| 国 | シリア・アラブ共和国 |
|---|---|
| 登録区分 | 文化遺産 |
| 世界遺産登録年 | 1980年/2013年危機遺産登録、2017年範囲変更 |
| 登録基準 | (ⅰ)(ⅱ)(ⅳ) |
| その他の区分 | 危機遺産 |
| 公式テキストページ | 中巻65p |
| 英文タイトル | Site of Palmyra |
※テキストは世界遺産1500(2024年発行の最新版)になります。参照はこちら
シリア中部の砂漠の中に、かつてローマ帝国と東方世界を結ぶ交易路の要衝として栄華を極めた都市の遺跡があります。それが、ユネスコ世界遺産にも登録されている古代都市パルミラです。「砂漠の真珠」と称されたこの都市は、ローマ建築と東方の建築様式が融合した独特の景観を持ち、かつての繁栄ぶりを今に伝えています。
交易が育んだ独立都市
パルミラの歴史は古く、紀元前2千年紀にはすでにその存在が知られていました。しかし、都市が最も栄えたのは紀元1世紀から3世紀にかけてのローマ帝国時代です。ローマの属州となりながらも、都市は自治権を保ち、隊商貿易によって莫大な富を蓄えました。パルミラは、ローマ帝国とペルシア、インド、中国を結ぶ交易路の重要な中継地点として、東西の文化がダイナミックに交錯する国際都市へと成長しました。
特に、パルミラの女王ゼノビアの時代には、ローマ帝国に対抗して一時的に独立を果たすほどの強大な力を持ちました。しかし、紀元273年にローマ皇帝アウレリアヌスによって征服され、都市は破壊されました。その後、ビザンツ帝国やイスラム勢力の支配下で細々と続きましたが、やがて砂漠の中に忘れ去られました。
見どころハイライト:壮麗な列柱道路と神殿
パルミラの遺跡は、広大な範囲に壮麗な建築物が点在しており、当時の都市の規模と富を肌で感じることができます。
列柱道路(Great Colonnade)
パルミラ遺跡の最も象徴的な景観です。幅11メートル、全長約1.2キロメートルにわたる大通りで、両側には壮麗な列柱が立ち並び、その先にはテトラピュロン(四面門)や円形劇場が続きます。かつて、この通りは多くの人々や隊商が行き交い、活気に満ちていたことでしょう。
ベル神殿(Temple of Bel)

パルミラで最も重要な神殿でした。紀元32年に建設が始まり、都市の守護神であるベル神(最高神)を祀っていました。その壮大な規模と、ローマ建築とペルシア建築が融合した独特な様式は、見る者を圧倒します。残念ながら、2015年にイスラム過激派組織によって破壊されましたが、その雄大な姿は、今もなお歴史の中で輝きを放っています。
円形劇場(Theatre)

列柱道路の脇に位置する、美しい円形劇場です。ローマ時代に建設されたもので、多くの観客がここで演劇や集会を楽しんでいました。保存状態が良く、舞台や観客席が当時のまま残されています。

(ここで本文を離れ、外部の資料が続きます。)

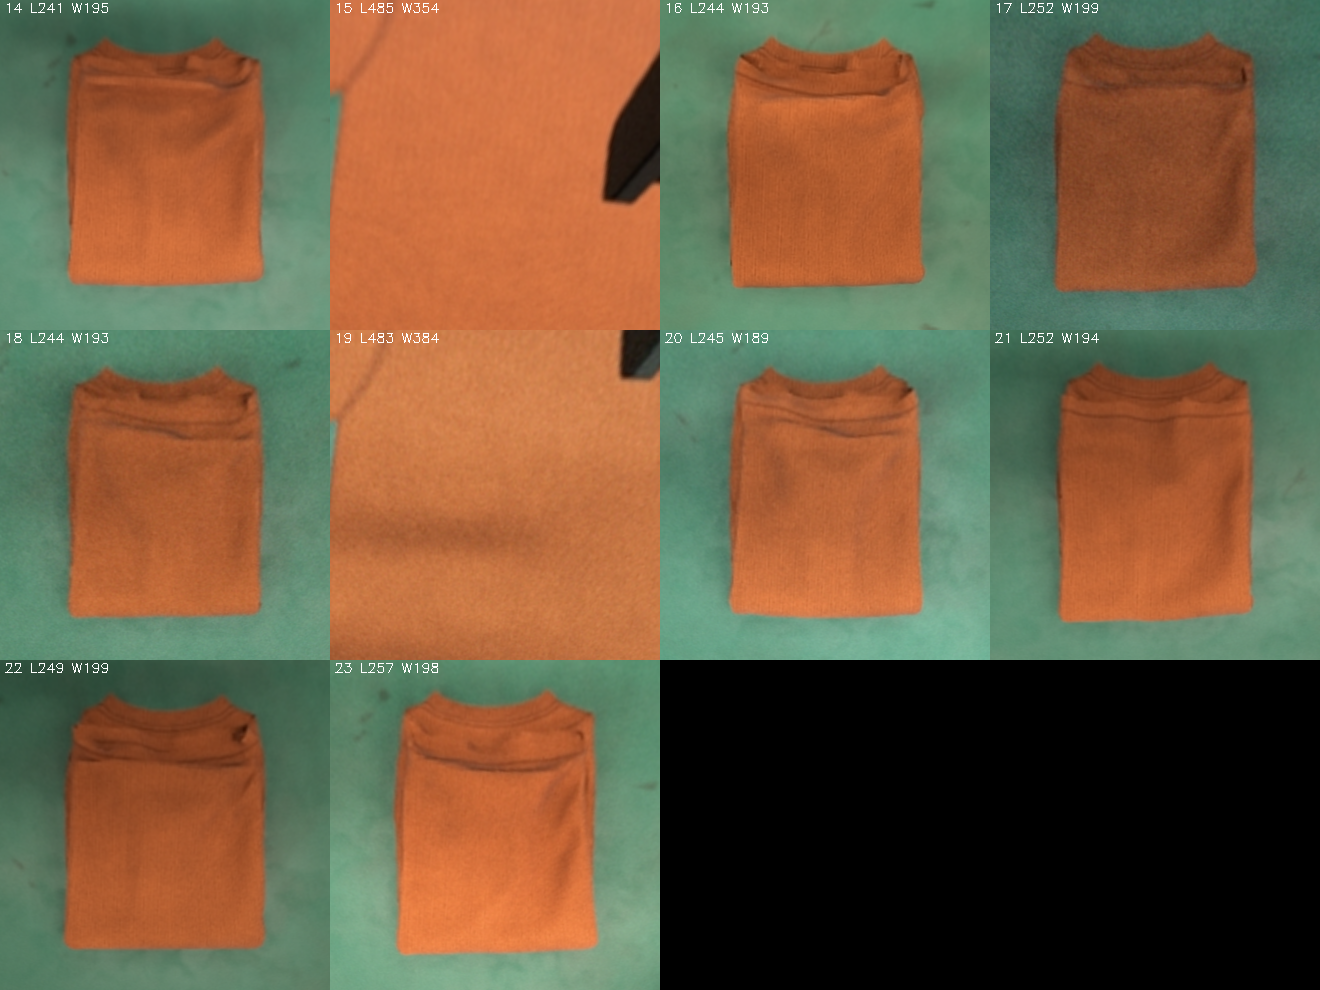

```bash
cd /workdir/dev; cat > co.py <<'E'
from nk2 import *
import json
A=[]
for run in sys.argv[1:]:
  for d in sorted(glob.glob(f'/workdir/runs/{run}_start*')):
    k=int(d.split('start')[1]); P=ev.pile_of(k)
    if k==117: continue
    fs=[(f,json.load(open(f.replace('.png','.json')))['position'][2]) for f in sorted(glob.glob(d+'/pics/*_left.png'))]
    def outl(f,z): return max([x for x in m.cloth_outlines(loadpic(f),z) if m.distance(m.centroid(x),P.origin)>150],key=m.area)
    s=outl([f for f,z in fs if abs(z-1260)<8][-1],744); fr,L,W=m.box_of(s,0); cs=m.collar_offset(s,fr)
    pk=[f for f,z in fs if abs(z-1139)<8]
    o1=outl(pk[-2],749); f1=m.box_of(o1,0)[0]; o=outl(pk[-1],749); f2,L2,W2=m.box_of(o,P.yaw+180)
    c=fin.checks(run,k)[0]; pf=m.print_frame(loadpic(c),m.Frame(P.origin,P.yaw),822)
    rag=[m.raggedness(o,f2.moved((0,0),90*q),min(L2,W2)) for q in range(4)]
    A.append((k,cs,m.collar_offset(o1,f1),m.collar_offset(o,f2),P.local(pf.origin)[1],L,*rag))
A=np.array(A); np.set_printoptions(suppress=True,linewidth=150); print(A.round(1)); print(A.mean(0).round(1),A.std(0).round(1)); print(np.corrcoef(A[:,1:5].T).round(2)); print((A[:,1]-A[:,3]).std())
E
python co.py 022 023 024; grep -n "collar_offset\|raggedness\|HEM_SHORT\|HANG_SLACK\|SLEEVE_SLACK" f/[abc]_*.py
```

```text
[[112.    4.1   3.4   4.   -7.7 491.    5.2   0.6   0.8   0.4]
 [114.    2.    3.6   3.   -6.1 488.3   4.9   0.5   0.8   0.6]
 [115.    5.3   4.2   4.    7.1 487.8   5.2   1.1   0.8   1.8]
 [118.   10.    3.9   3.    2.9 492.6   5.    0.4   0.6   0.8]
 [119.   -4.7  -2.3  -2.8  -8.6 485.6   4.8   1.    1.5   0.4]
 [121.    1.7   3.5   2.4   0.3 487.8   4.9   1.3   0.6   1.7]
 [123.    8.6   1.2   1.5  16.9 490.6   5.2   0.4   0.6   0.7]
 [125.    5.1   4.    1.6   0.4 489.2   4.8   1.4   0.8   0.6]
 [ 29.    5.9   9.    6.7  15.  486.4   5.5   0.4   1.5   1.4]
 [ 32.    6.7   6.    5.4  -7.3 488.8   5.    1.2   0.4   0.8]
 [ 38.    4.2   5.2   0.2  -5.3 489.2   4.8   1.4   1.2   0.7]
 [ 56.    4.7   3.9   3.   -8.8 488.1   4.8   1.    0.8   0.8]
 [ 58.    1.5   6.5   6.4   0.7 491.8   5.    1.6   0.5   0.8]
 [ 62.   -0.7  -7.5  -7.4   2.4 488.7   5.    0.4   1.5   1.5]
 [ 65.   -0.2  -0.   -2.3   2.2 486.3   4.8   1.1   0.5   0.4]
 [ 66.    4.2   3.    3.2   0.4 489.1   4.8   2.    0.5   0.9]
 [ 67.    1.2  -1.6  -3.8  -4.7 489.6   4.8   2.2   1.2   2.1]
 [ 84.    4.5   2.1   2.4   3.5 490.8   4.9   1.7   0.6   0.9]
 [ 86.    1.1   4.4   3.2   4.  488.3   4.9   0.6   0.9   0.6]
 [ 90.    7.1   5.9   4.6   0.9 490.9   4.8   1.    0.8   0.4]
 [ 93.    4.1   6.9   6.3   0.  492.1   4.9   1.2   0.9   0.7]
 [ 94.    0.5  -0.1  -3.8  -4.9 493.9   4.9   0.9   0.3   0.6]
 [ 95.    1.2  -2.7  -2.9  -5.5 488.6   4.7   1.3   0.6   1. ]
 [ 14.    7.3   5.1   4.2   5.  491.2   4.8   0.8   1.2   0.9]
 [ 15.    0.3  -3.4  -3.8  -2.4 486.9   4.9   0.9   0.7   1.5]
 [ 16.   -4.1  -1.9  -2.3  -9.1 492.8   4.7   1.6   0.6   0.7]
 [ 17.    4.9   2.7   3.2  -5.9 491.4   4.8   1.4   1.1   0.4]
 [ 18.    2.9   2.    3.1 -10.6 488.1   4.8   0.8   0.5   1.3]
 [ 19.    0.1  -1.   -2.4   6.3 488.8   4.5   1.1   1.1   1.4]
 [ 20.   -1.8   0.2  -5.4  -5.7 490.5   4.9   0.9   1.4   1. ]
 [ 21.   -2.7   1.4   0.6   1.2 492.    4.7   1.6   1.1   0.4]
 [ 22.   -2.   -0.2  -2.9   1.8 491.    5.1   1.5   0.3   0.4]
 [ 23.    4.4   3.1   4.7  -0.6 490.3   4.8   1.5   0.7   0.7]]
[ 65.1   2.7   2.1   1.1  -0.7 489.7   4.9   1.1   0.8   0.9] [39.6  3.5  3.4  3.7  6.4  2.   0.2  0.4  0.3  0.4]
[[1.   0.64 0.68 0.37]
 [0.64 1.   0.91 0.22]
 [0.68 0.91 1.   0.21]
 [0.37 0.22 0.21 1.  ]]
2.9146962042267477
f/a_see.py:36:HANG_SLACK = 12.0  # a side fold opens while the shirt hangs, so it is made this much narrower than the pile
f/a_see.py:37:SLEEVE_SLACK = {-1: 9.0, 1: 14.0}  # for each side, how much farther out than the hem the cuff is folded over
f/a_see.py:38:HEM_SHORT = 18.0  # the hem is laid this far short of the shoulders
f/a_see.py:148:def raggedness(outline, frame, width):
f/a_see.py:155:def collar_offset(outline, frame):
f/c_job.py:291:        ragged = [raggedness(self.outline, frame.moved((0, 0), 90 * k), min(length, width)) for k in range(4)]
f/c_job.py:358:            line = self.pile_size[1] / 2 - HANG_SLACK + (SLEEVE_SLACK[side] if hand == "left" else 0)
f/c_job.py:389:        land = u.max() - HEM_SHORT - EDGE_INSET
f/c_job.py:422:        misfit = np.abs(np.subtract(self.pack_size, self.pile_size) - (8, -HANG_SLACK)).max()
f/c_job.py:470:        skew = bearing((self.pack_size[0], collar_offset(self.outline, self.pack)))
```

ゼノビア女王の要塞(Zenobia’s Citadel)
パルミラ遺跡を見下ろす丘の上に建つ要塞です。ゼノビア女王がローマ帝国に対抗するために築いたもので、その堅牢な造りからは、女王の強靭な意志を感じることができます。要塞からは、パルミラ遺跡全体と砂漠の壮大な景色を一望できます。
ネクロポリス(共同墓地)
パルミラには、都市の郊外に広大な共同墓地が点在しています。特に、塔型の墓や地下墓は、当時の人々の信仰や葬儀の習慣を今に伝えています。
パルミラ観光のヒント
古代都市パルミラは、現在のシリア情勢を考慮すると、訪れることが極めて困難な地域です。そのため、一般的な観光は難しい状況にあります。しかし、もし将来的に情勢が安定し、訪問が可能になった場合には、以下の点に留意すると良いでしょう。
アクセス: シリアの首都ダマスカスから車で向かうことになります。
ベストシーズン: 春(3月~5月)か秋(9月~11月)が、比較的過ごしやすい時期です。夏は非常に暑くなります。
服装: 砂漠地帯ですので、日差し対策をしっかりと行いましょう。
古代都市パルミラは、歴史の儚さと壮大さを同時に感じられる、特別な場所です。いつか再び、この「砂漠の真珠」が多くの人々を迎え入れ、その歴史を語りかける日が来ることを願っています。